A PERFECT, PALE BLUE
My mother once told me that hearts only open when broken,
And that the truest courage is born from a coward's battle cry.
I did not recognise blood when my father's lips ran like war, all
Because my mother spoke in stuttering pinks and lullaby blues.
Now these walls pray every night with their palms bent skywards,
In hopes that the empty sky does not forgive as easily as us.
He believed that difficult times birth heroes but tragedy lives in all of us.
Much like this city of dust, the sun hides everything that is broken
Until the wolves grow quiet and search for our moon, looking skywards
Like skyscrapers scraping the floor of every cloud. In silence, we'll cry.
In wonder, she'll die with dirt in her teeth, and I'll think of her river-red blues
And the shadowed hues that bent light to shine a different holiness upon us all.
But when his fist left craters in our sky, stars became blind and we died for all
The heroes who did not worship the same gods, eyes shut to prayer. To us
It was a different kind of worship—one that burned above in sunset blues.
Though we still saw the same sky, it was a different truth, bent to look broken.
This loss did not belong to us, but we grieved as though it was. We had to cry
Because it was easier to let the rain fall than to ask our tears to climb skywards.
And when the river floods his banks, we'll bend our crooked palms skywards,
Begging for forgiveness though we have not sinned. Clouds hover over all
Who dare to walk this cemetery, but books have been burned to make heroes cry
To empty skies. We will not stop the rain. Black roses will bloom between us
Like funeral goers and our echoes will refract a dawn that has been split and broken.
But her oceans cannot reflect the blood in our eyes. Only his perfect, pale blue.

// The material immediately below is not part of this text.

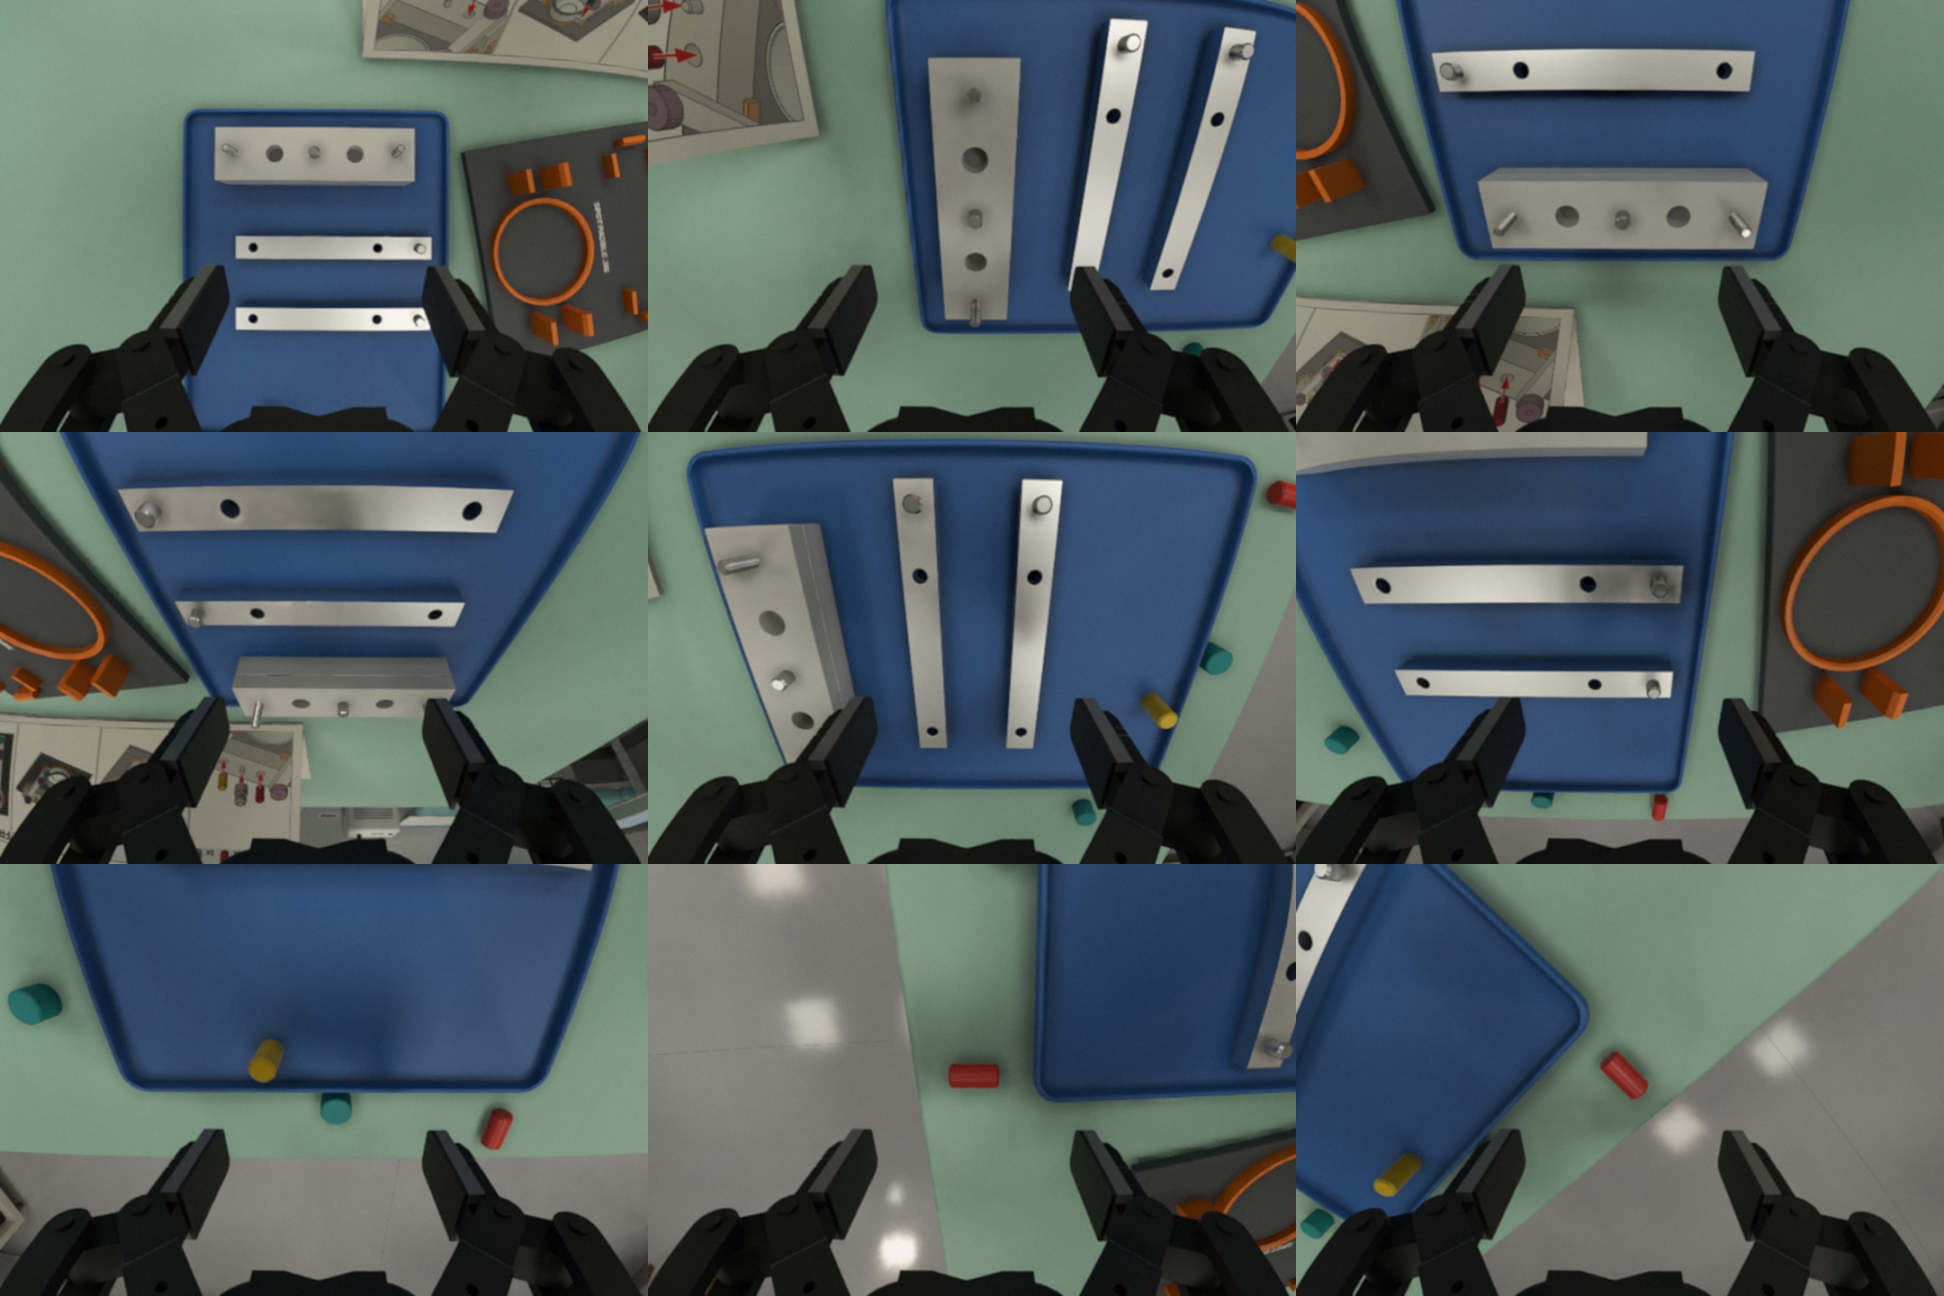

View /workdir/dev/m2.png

This pain is not worn by him. But it is felt by us. His sky is still a perfect, pale blue
And when the sun dips, blood will fall like stars. "Tilt your clasped palms skywards."
We did not ask for more sunlight, just a little less darkness for she did not come broken.
A new moon will arc overhead and wolves will teach the hero that endurance is all
She'll ever need to survive the night. A broken ribcage does not always lead us
To a broken heart. We may fall like the mighty but this is not the same. I still cry
For a better morning but she has no stomach to swallow his sky so let her cry
For the other mothers who did not come home, a long night of lullaby blues:
When they hit the pavement did they keep falling because gravity summons us
To our graves? Do you wonder why she begged you to pray with your palms bent skywards?
It was so that you would not feel his burn below. The morning light above blinds all
But our truth is different. He should have known not the fix what was never broken.
And now that his gravity has collapsed, she will fall upwards, forever skywards.
It's a different type of falling but she will raise a better morning in us all
And if stars must die to stay alive, maybe her sky wasn't the only one broken.